Tablet cameras generally stink. The HTC Jetstream was an exception, but the rest didn't take photos or video that motivated us to wave a 10" camera around. The Infinity TF700 changes all that: it takes photos that are so good I don't care if I look like a dork waving it around. Images are crisp, colorful and lifelike. The camera has some trouble with extreme outdoor contrast, but it's much improved over the Prime and to be fair, many high end camera phones have problems with this. The camera has touch to focus, and autofocus times are good.
The 8 megapixel rear camera has a flash, BSI sensor and a fast f/2.2 five element lens. It shoots very sharp and smooth 1080p video at 30 fps that's good enough to capture special moments and share them with friends on-screen or over HDMI or dLNA to an HD TV.
The Transformer Pad Infinity TF700 has a 25Wh Lithium Ion polymer battery that's sealed inside. Asus claims up to 10 hours use, and so far we've managed 9 on average with a mix of email, web, YouTube short clip playback and Polaris Office use. If you use the GPS heavily or game, expect shorter battery life. Video playback times are good, and we got through 3 feature length movies at 50% brightness with power to spare. The optional keyboard dock extends runtimes since it has a 19.5 Wh battery, and Asus claims 14 hours which seems on target in our tests with the TF201 dock that has a 22Wh battery. As with previous Transformer models, the battery in the dock charges the tablet and Asus includes a widget that displays both tablet and dock battery levels.

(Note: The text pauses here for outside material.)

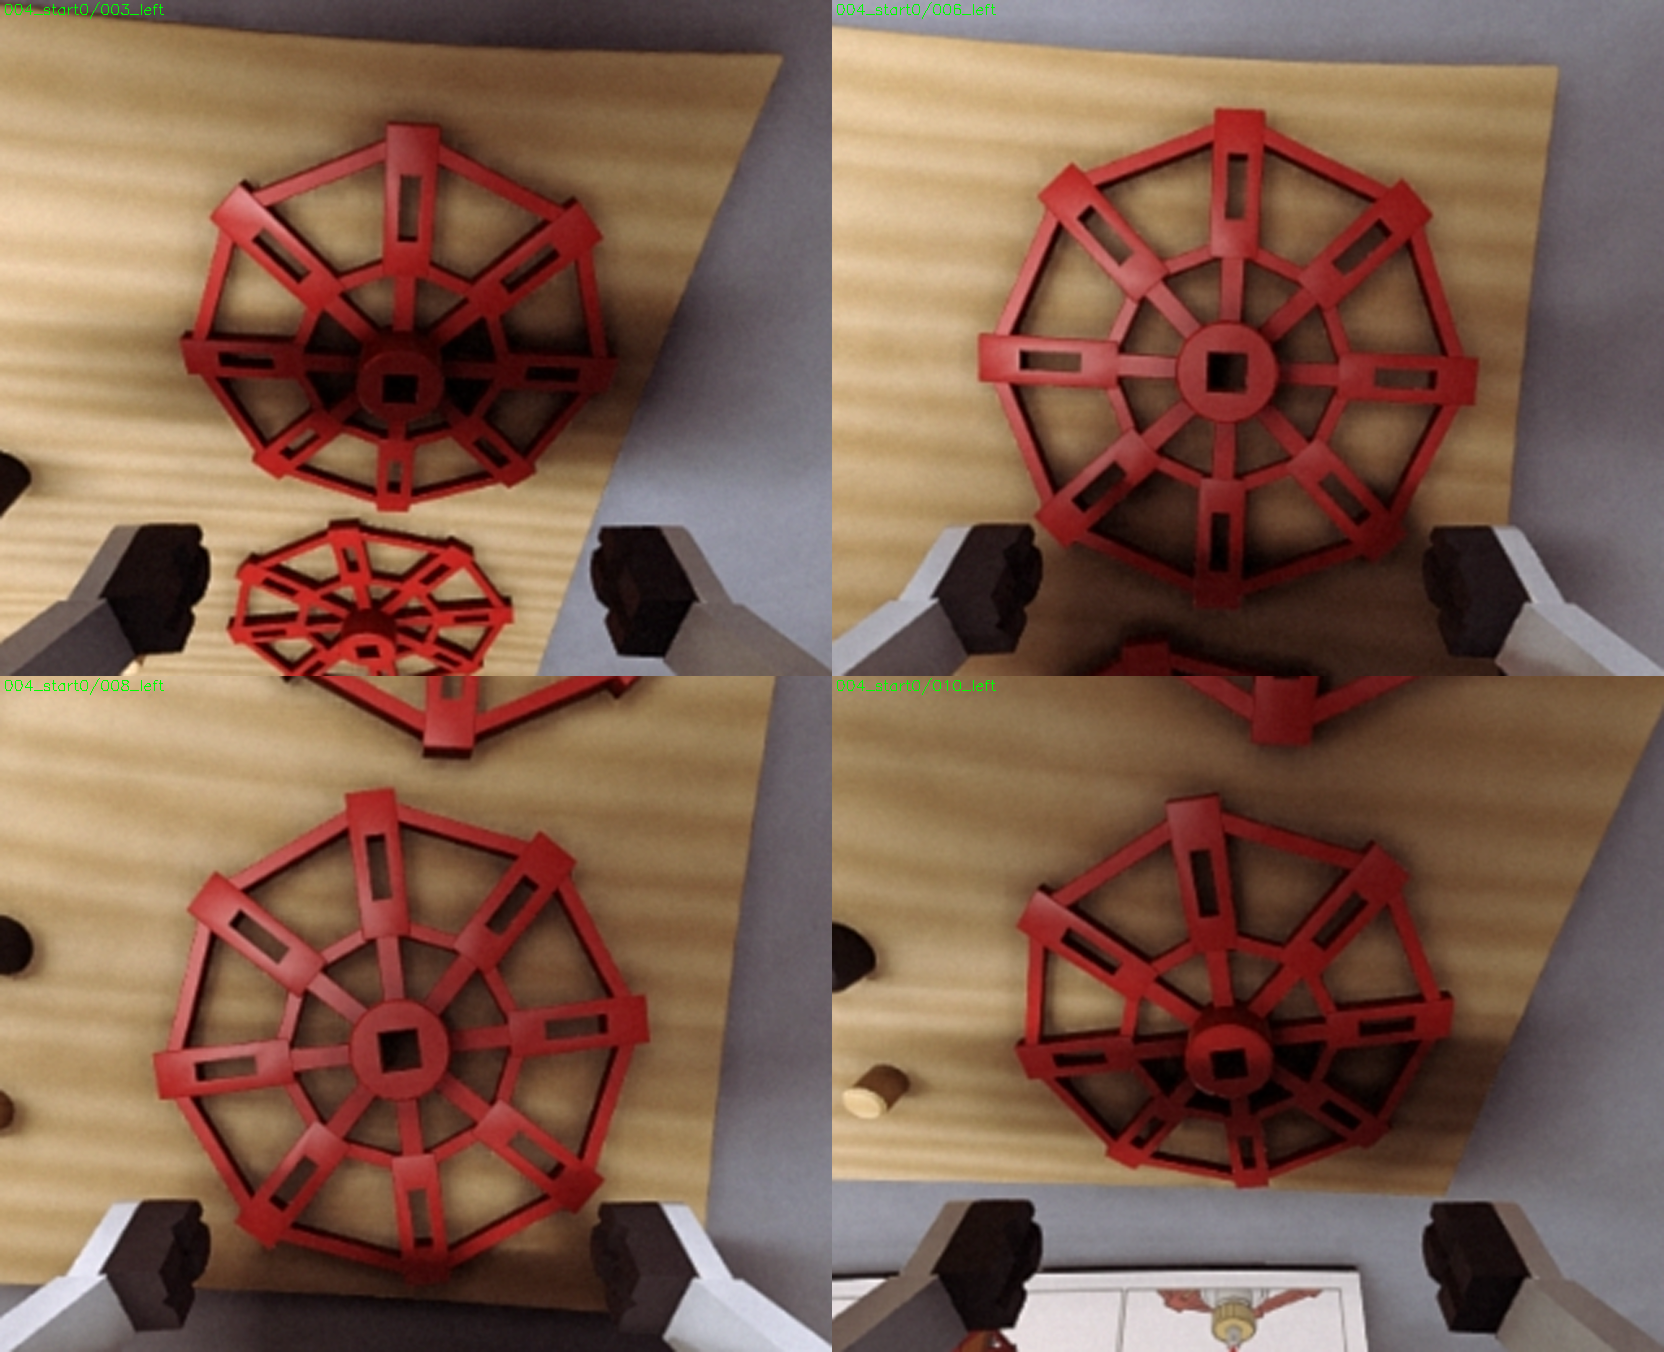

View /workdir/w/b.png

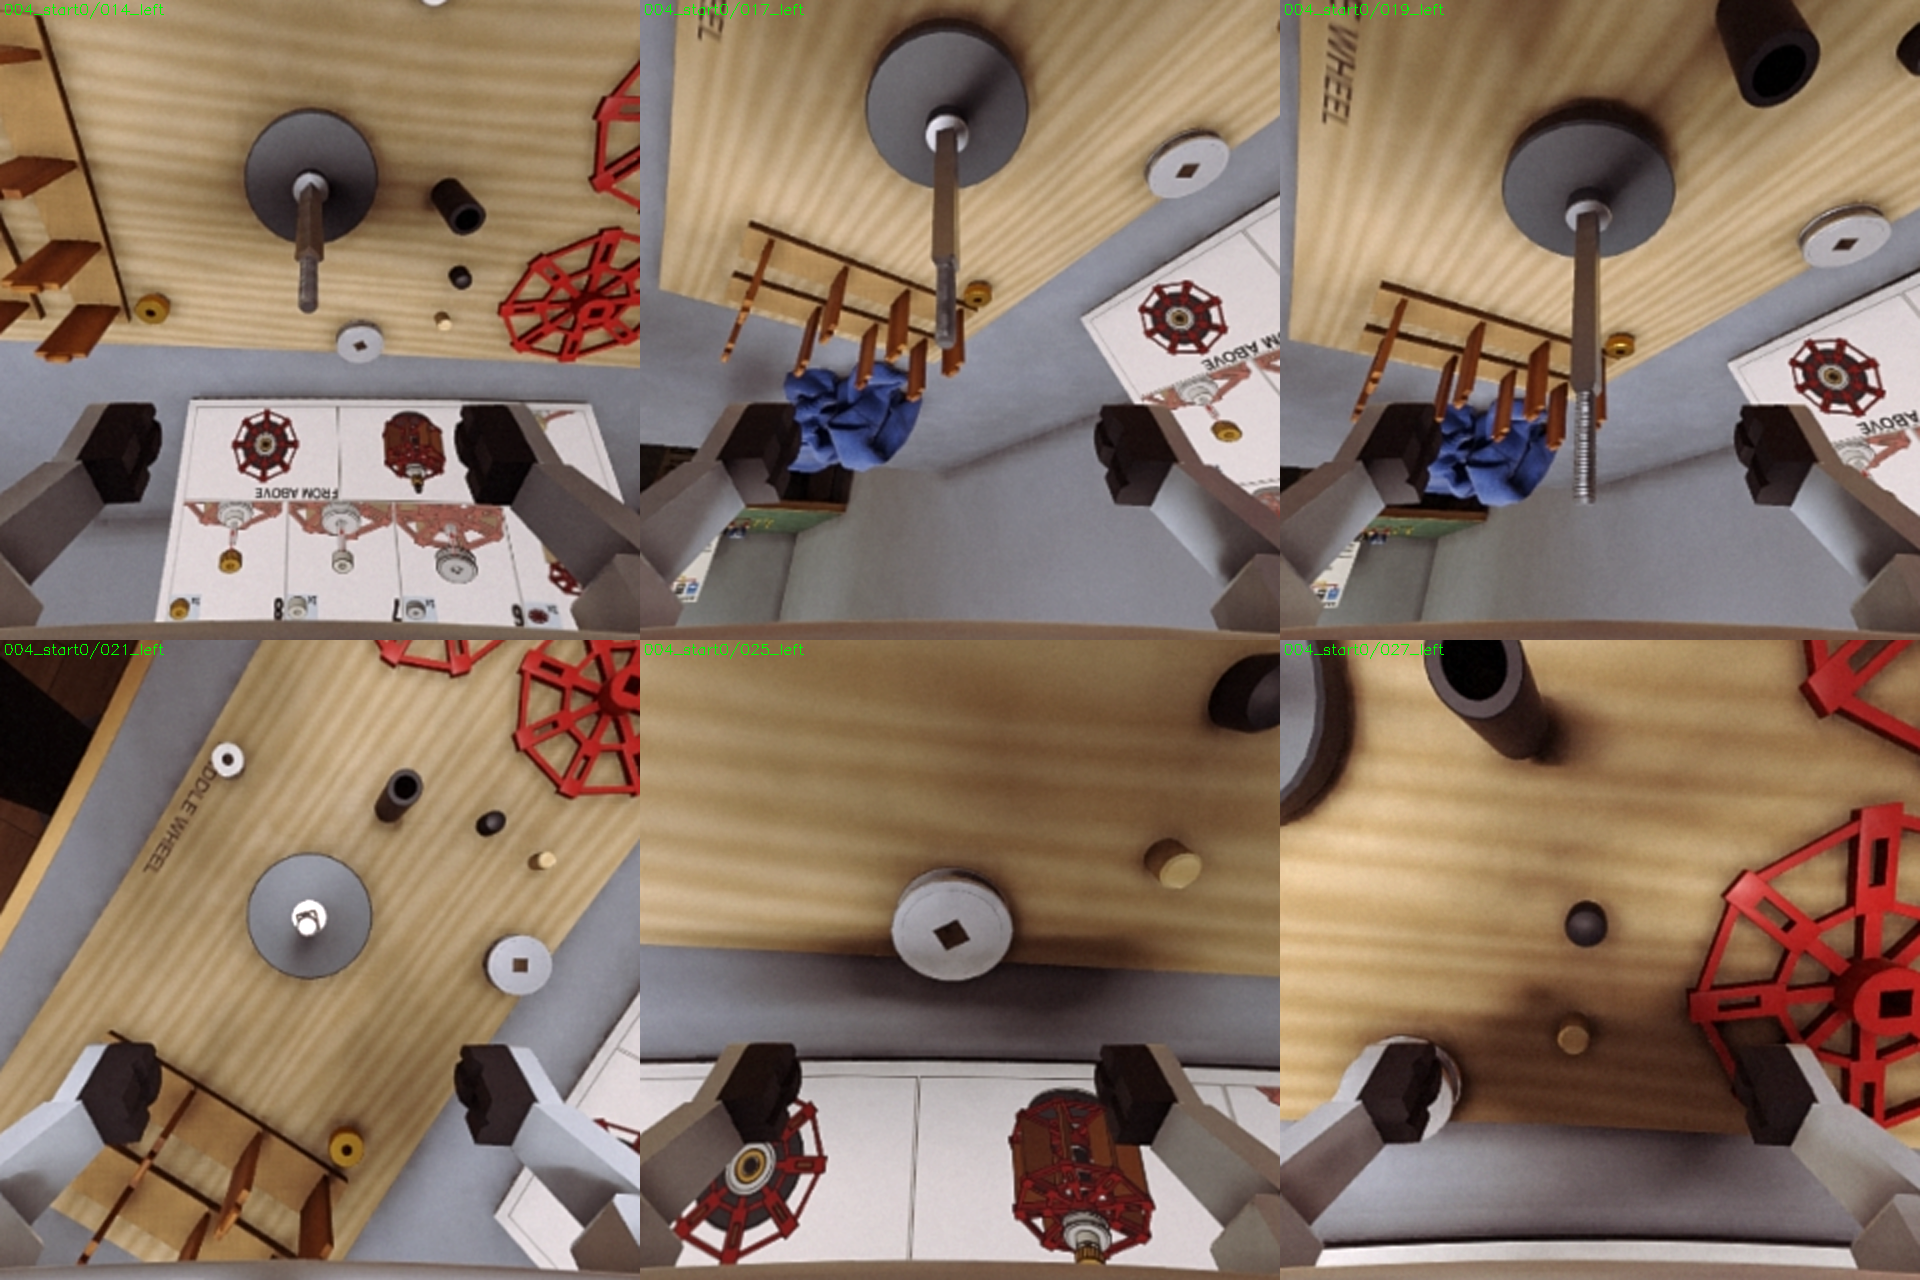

The Transformer Pad Infinity TF700 ships with Android OS 4.0.3 Ice Cream Sandwich. Asus has stated that the Infinity will get the update to 4.1 Jelly Bean, and they've been good about offering OS updates reliably and quickly so we hope it won't be too long.
Asus doesn't muck much with Android's UI, so you're getting a fairly pure experience. They do add their selection of useful applications. These are the same apps that are bundled with the Transformer Prime and TF300 and they include Polaris Office (view, edit and create MS Office compatible docs), Splashtop HD remote (remotely access your PC or Mac's desktop), an app backup utility, App Locker (prevent the kids from running specified apps), SuperNote (rich notes with text and drawing support), Zinio, Press Reader, dLNA, a decently featured but slow ePub ebook reader and Asus Cloud Storage.
Yes! Finally a high end Asus Android tablet that we can love. My two weeks with the Asus Transformer Infinity TF700 have been truly enjoyable. The HD Super IPS + display is simply beautiful and the tablet is very fast. It's been stable as well with none of the "wait/force close" error messages that plagued my Transformer Prime and occasionally befuddled my Transformer Pad TF300. WiFi works well as does the GPS, and the camera is surprisingly super. We continue to like Asus' bundled software that truly are value-addeds rather than bloatware, and we look forward to Jelly Bean since Asus is always quick with OS upgrades.
If you're looking for a high end HD Android tablet with a versatile dock option, fast quad core CPU, USB host and an outdoor viewable display, we recommend the Transformer Pad Infinity TF700.